Taking a Ride
Hit the Road with Chicago’s Craziest Bicycling Subculture
Chicago magazine, July 2013
On an unseasonably cold Saturday morning in May, the sunlight is still thin and the streets of Evanston are nearly empty, aside from the occasional bleary-eyed dog walker or jogger. But inside the Starbucks on Dempster, 20 wide-awake cyclists are engaging in their weekly preride ritual.
Sipping coffee, they’re decked out from helmet to bib shorts in fluorescent formfitting materials that leave far too little to the imagination. There’s lots of backslapping, loud greetings, and joking around. Cycling shoes clack across the floor like a recital of tap dancers. These are the men (yes, on this day they’re all men) of Team Judson, one of the most hardcore groups of long-distance bicyclists in the Chicago area.
Although they might look the part—from their wiry builds and toned baby-bottom-smooth legs (the better to reduce drag) to their team uniforms (called kits)—and some race competitively, they aren’t pro cyclists. The tight-knit group includes CEOs, engineers, lawyers, a college administrator, and a brain surgeon. Gray hair is not in short supply: Most of these guys are baby boomers or older Gen-Xers with plenty to spend on bikes that can cost as much as cars.

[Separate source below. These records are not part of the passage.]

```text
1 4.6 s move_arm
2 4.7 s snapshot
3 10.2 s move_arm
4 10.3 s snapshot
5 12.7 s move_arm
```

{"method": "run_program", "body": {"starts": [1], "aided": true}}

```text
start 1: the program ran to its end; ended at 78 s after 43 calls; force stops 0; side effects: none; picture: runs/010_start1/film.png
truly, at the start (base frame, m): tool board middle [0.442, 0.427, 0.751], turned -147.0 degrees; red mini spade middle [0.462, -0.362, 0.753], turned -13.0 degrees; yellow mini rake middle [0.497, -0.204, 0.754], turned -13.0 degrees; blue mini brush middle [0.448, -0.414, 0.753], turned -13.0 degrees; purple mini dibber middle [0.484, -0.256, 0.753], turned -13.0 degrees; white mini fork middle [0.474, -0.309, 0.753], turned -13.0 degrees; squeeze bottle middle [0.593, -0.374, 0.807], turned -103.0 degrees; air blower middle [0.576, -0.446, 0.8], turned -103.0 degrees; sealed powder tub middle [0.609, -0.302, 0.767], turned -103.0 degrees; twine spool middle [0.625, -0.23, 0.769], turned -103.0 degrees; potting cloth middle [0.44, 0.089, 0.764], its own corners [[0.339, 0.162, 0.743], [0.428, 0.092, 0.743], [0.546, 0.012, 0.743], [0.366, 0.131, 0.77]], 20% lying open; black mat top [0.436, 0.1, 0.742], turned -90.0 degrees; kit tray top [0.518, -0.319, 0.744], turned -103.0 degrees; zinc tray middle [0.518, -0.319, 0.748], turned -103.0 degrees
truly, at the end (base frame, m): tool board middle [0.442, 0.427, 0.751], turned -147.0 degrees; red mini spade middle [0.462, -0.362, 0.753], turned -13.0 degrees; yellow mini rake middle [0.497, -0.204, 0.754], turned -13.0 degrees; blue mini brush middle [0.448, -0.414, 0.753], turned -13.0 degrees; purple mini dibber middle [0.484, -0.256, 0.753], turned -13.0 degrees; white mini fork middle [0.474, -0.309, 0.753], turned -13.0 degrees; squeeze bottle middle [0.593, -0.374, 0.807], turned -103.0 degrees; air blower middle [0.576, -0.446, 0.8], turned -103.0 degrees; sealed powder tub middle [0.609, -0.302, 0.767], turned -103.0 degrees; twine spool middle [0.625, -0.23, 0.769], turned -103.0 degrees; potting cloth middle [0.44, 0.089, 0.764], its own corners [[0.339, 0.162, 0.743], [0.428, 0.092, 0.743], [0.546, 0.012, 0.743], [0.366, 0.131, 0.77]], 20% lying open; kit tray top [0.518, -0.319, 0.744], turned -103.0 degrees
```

“Who invited winter to stay around? It’s May,” says one rider, complaining about the 46-degree temperature.
“Man the fuck up!” another shoots back with a grin.
As the clock nears 7:30, the men toss out their cups and file outside to the line of shiny bicycles leaned up against parking meters and planters. These aren’t your average Schwinns. No self-respecting Team Judson cyclist would be caught dead riding a basic off-the-rack road model. For many, it’s a customized, ultra-accessorized bike that costs at least $10,000. While bespoke bikes give a performance edge, they’re also status symbols, like luxury cars or fine jewelry.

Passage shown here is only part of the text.